At the same time, Sipuka warns that the churches must engage in public discourse not only as speakers and teachers, but also as listeners and learners. Criticism in the media and civil society, for instance, contributed to the church’s acknowledgement of sexual abuse scandals. The Catholic Bishop argues that all sides will benefit from open discourse and not shying away from sensitive issues.

In a similar sense, Nico Koopman, a professor of systematic theology at Stellenbosch University, argues that the goal is to build responsible citizenship. He is in favour of churches speaking “prophetically” in the sense of spelling out how things should be. Contemporary theologians also want them to bear witness, speaking truth to power and indicating what is unacceptable.


Public theology

Indeed, such courageous discourse is a foundation of democracy. Heinrich Bedford-Strohm, who chairs the board of Germany’s Protestant churches, speaks of “public theology”. In his perspective, faith-based organisations must be high profile actors in civil society. Accepting the authority of democratically elected governments, religious leaders must not be arrogant and should empathise with policymakers who face tough decisions, he says.

At the same time, the Lutheran theologian wants them to point out what policies are compatible with religious values. In Germany, Bedford-Strohm is a well known public advocate of refugees’ rights. He finds it disappointing that journalists tend to quote his political statements, without mentioning that they are inspired by the gospel. Unlike hard borders and limits to migration, compassion and charity are fundamental Christian principles after all.

As Bedford-Strohm told a conference held in February by the Evangelische Akade­mie Tutzing, a Protestant institution, the churches are especially important in international political debate because of their  vast global networks. Pope Francis’ environmental encyclical Laudato Sí, for example, had global repercussions. According to the leader of Germany’s Protestants, it was a valid, faith-based appeal for good stewardship of God’s creation.

Isabel Phiri of the World Council of Churches, an international umbrella organisation of several hundred Protestant and Orthodox churches, similarly sees a global role for churches. She considers it to be a  particular strength of major Christian denominations that they bridge the north-south divide.
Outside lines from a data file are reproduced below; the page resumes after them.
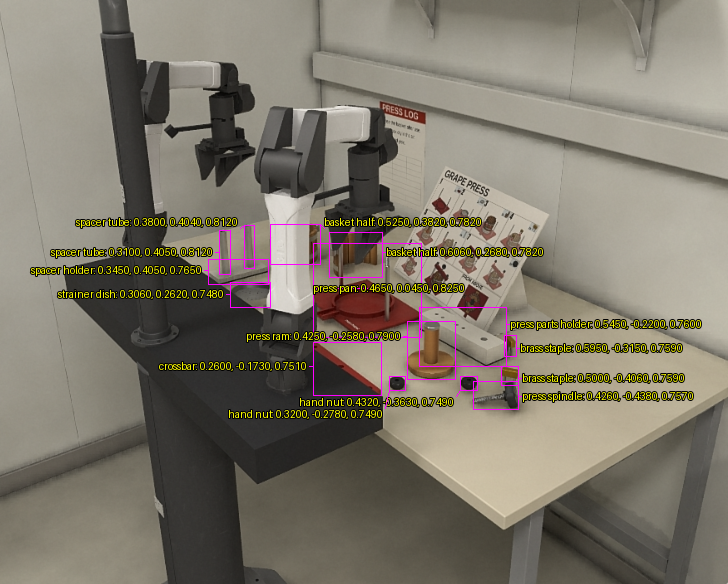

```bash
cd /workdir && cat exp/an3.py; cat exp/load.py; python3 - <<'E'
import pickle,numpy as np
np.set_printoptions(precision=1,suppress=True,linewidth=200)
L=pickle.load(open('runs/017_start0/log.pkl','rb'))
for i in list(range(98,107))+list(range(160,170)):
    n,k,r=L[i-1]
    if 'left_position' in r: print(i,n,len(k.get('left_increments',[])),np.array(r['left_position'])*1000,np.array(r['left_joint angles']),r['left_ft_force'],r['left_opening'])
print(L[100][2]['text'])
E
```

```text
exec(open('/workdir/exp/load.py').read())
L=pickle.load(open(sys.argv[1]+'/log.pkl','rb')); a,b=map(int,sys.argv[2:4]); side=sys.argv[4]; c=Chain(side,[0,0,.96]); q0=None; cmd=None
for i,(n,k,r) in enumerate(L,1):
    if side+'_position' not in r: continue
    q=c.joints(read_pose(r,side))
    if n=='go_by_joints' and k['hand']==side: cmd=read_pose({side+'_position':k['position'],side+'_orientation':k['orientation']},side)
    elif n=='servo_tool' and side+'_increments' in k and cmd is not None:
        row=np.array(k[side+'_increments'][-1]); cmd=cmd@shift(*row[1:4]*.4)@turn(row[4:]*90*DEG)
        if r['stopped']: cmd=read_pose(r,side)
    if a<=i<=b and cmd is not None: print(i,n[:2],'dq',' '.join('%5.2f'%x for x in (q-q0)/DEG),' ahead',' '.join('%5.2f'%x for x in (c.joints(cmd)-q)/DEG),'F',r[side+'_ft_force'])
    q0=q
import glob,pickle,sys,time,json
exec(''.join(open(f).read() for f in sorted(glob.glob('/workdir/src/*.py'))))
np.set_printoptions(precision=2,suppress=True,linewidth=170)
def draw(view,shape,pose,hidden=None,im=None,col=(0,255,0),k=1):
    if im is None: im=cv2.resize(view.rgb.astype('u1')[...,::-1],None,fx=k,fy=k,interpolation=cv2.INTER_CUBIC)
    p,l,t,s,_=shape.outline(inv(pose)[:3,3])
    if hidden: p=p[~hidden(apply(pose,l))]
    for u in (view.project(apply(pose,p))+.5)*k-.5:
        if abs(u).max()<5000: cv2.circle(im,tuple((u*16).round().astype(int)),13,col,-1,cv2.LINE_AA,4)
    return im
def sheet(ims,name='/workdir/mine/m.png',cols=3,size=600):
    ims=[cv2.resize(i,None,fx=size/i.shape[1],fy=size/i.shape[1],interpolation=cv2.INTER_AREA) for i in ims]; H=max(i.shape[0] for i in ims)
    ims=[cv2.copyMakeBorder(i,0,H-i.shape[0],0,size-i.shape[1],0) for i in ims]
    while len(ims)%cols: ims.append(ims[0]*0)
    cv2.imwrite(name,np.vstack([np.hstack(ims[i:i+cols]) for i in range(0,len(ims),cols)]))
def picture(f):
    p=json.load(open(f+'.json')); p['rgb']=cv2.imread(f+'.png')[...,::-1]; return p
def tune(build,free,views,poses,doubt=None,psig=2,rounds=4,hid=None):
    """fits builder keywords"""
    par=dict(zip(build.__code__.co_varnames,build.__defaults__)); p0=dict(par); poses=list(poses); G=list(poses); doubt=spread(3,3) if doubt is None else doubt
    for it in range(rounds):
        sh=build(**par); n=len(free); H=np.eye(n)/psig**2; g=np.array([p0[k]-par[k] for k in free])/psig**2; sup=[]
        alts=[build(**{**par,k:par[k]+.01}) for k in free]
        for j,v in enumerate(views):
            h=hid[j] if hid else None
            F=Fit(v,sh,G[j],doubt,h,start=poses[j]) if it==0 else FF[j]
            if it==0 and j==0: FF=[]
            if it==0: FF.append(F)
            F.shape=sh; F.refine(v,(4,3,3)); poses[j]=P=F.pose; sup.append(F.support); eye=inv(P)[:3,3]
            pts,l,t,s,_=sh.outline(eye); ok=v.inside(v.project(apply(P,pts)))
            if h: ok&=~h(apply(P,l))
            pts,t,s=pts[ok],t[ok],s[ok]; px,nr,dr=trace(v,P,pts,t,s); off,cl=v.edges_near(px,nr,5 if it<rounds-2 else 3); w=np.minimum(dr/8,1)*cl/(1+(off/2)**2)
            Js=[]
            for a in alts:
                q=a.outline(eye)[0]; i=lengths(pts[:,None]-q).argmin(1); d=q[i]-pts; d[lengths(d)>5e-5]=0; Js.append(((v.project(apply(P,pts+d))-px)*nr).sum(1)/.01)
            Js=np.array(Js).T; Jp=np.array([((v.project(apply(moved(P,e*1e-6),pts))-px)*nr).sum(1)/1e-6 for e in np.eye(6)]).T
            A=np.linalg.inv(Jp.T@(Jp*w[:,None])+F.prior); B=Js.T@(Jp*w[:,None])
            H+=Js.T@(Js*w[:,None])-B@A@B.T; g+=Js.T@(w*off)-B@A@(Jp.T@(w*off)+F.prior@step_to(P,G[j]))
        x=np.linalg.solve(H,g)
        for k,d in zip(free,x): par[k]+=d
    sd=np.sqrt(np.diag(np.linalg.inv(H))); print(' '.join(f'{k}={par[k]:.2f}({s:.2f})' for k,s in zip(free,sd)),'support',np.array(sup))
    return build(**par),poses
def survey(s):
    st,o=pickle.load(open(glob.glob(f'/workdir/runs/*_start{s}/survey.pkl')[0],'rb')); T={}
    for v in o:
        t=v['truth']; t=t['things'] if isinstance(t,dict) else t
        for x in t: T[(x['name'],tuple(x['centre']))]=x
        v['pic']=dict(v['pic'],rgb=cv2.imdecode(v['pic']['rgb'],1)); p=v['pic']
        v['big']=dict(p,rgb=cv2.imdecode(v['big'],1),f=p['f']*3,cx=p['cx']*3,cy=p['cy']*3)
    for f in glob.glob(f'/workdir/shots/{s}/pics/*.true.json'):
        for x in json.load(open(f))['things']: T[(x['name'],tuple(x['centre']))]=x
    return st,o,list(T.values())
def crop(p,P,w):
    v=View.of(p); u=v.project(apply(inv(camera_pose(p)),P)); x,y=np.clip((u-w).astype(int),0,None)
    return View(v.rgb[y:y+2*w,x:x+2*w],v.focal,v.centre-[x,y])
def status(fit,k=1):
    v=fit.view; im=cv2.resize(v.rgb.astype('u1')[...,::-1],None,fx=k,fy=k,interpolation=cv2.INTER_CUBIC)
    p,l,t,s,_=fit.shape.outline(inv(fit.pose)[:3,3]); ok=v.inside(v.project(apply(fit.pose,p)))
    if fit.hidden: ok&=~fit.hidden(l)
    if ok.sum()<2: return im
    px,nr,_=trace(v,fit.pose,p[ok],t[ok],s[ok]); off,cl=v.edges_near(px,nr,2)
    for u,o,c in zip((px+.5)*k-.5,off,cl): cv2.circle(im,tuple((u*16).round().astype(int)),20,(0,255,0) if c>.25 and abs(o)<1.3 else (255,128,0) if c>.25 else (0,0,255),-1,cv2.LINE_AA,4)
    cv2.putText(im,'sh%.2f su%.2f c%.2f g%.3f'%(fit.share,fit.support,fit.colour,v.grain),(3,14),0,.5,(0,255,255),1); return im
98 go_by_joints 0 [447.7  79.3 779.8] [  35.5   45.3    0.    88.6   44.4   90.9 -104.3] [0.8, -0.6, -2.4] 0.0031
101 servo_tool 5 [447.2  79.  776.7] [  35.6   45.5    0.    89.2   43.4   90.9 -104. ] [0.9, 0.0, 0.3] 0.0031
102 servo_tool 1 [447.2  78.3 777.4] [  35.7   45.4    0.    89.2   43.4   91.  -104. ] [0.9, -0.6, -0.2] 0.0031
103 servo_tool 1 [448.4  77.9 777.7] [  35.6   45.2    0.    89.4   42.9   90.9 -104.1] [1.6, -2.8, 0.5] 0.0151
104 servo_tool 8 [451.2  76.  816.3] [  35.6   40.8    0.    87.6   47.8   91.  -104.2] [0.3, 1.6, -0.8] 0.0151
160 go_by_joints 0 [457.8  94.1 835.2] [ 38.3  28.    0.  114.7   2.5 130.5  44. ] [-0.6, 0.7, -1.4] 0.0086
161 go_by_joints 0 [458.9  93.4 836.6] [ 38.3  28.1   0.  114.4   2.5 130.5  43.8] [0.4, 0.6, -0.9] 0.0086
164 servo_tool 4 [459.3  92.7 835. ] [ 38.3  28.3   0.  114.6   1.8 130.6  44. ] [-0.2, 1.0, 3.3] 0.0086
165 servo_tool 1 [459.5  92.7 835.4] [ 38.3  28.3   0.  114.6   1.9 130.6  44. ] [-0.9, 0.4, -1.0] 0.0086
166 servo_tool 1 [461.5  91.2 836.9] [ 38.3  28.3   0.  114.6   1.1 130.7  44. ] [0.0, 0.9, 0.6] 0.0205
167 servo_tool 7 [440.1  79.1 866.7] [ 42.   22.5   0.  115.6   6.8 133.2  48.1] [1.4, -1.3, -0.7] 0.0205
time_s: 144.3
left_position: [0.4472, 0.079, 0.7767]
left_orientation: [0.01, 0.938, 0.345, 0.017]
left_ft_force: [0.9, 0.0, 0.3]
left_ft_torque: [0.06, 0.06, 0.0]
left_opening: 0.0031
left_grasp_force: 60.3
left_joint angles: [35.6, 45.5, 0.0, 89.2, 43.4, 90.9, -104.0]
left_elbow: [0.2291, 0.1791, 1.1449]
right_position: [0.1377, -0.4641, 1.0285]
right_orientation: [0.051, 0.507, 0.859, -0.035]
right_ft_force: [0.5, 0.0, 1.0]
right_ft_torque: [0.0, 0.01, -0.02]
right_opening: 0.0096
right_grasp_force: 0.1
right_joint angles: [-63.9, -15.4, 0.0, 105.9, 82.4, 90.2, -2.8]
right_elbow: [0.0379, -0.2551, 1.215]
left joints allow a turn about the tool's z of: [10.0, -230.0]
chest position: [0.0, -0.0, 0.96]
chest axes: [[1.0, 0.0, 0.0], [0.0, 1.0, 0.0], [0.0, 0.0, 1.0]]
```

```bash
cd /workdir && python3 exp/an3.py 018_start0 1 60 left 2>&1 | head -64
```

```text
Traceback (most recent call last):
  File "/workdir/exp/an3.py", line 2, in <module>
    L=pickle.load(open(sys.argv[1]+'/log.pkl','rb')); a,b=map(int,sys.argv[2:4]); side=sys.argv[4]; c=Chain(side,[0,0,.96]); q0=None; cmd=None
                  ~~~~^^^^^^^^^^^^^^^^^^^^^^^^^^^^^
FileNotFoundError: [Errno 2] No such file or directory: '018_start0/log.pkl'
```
Phiri emphasises that the Sustainable Development Goals are commensurate with the churches’ Biblical mission. After all, the agenda includes social justice, peace and the protection of creation.  At the same time, Phiri does not want the churches to adopt the SDGs uncritically. Indeed, she says that church action often goes beyond that agenda. She regrets the “religious illiteracy” of many governments, which is one reason why the SDG motto of “leaving no one behind” tends to resonate more strongly among faith-based organisations than government agencies.